Я начала писать статью о конце советской музыки. Название придумалось раньше, чем текст: «Попытка прощания».
Летом 91-го года столкнулась на улице со знакомым редактором журнала «Советская музыка». «Как дела? – спросила она. – Хочешь заведовать у нас отделом „Творчество“?» Что за вопрос! Куда же еще стремиться музыковеду? Это единственный профессиональный журнал в стране. Желающих печататься не счесть, а уж работать…
Мечты сбываются, но уж очень не вовремя. Ирония судьбы. Казалось, музыкальная душа страны отлетела. А страна продолжала жить по инерции: политическими страстями, выборами, митингами.
В конце августа я наконец закончила свою «Попытку прощания» и принесла ее в редакцию. По Москве ездили танки. В эти дни распался Советский Союз.
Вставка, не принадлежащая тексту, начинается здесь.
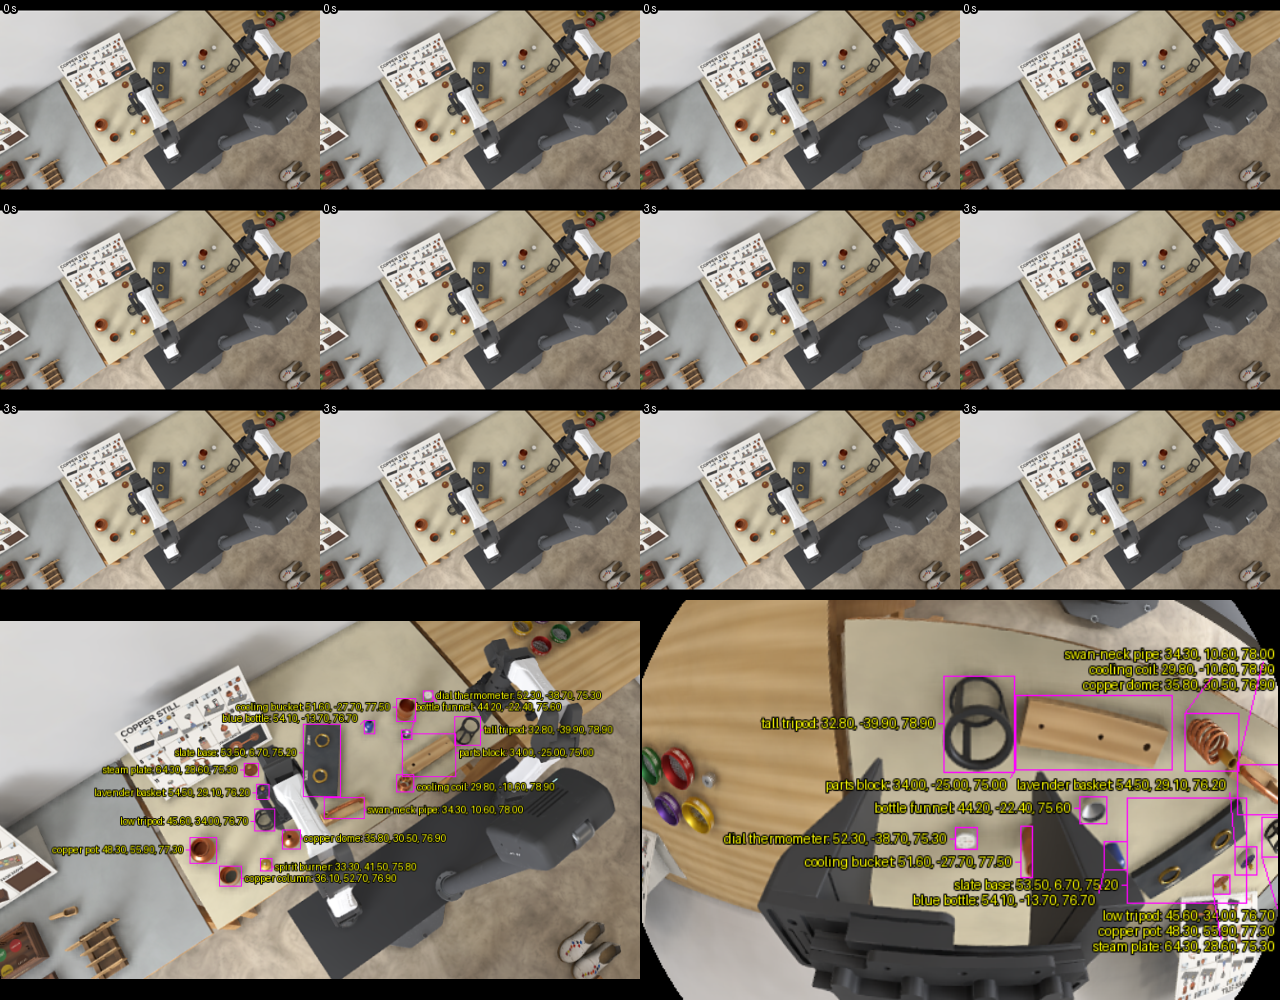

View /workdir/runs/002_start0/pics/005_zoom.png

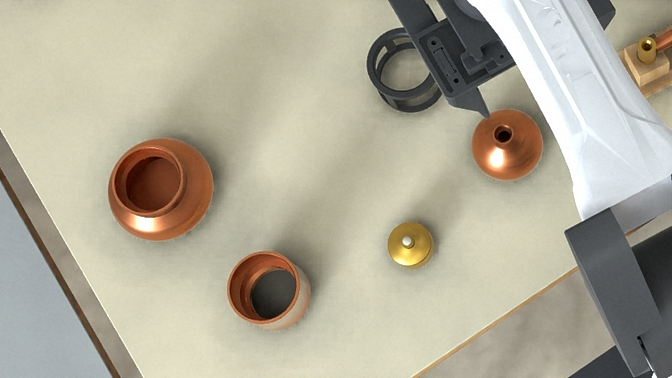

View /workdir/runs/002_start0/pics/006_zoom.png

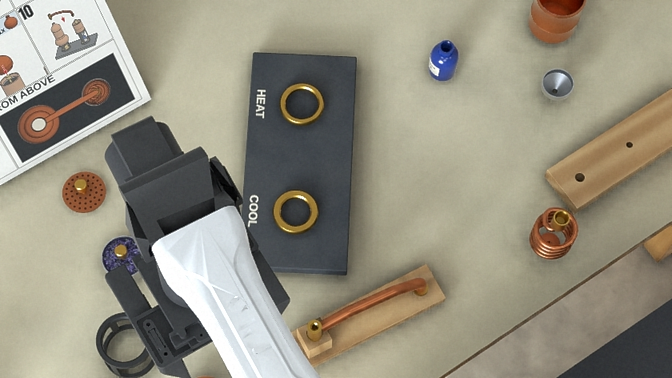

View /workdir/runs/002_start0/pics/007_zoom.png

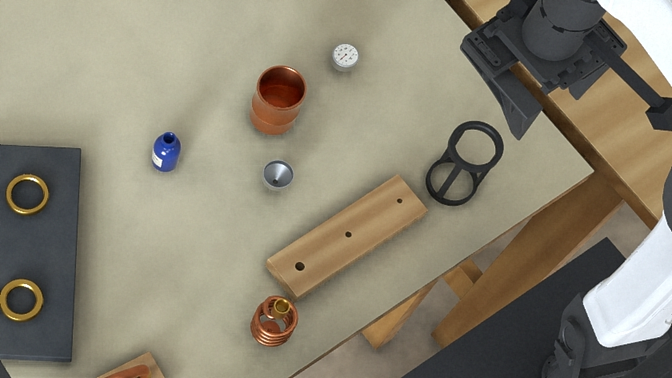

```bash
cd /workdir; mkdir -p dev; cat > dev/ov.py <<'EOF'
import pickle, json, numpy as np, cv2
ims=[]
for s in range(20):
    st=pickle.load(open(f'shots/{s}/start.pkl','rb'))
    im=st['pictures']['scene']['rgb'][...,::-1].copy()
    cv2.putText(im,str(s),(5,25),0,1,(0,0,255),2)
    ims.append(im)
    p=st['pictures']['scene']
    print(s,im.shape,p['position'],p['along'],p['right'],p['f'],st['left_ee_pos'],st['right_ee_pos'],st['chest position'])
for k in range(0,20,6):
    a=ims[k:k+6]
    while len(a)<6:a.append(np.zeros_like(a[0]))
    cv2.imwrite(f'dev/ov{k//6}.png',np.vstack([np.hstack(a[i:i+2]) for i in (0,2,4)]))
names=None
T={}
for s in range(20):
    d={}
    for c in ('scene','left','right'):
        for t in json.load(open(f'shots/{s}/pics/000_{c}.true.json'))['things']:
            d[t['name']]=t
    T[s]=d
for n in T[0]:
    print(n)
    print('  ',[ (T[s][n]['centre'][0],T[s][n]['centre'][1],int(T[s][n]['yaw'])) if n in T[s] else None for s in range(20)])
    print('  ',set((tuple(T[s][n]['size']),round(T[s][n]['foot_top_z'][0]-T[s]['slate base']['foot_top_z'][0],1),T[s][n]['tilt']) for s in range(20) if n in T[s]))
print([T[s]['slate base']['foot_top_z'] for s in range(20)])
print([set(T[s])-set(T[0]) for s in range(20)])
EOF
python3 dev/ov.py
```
Реакция на мой опус оказалась странной. Пристально глядя мне в глаза, зам. главреда спросила: «Вы – чья? Вы – откуда?» Материал явно сочинялся не один месяц. Значит, о конце советской музыки автор писала задолго до распада страны. Небось и путч пережила бестрепетно, заранее зная, чем все это кончится?! От кого?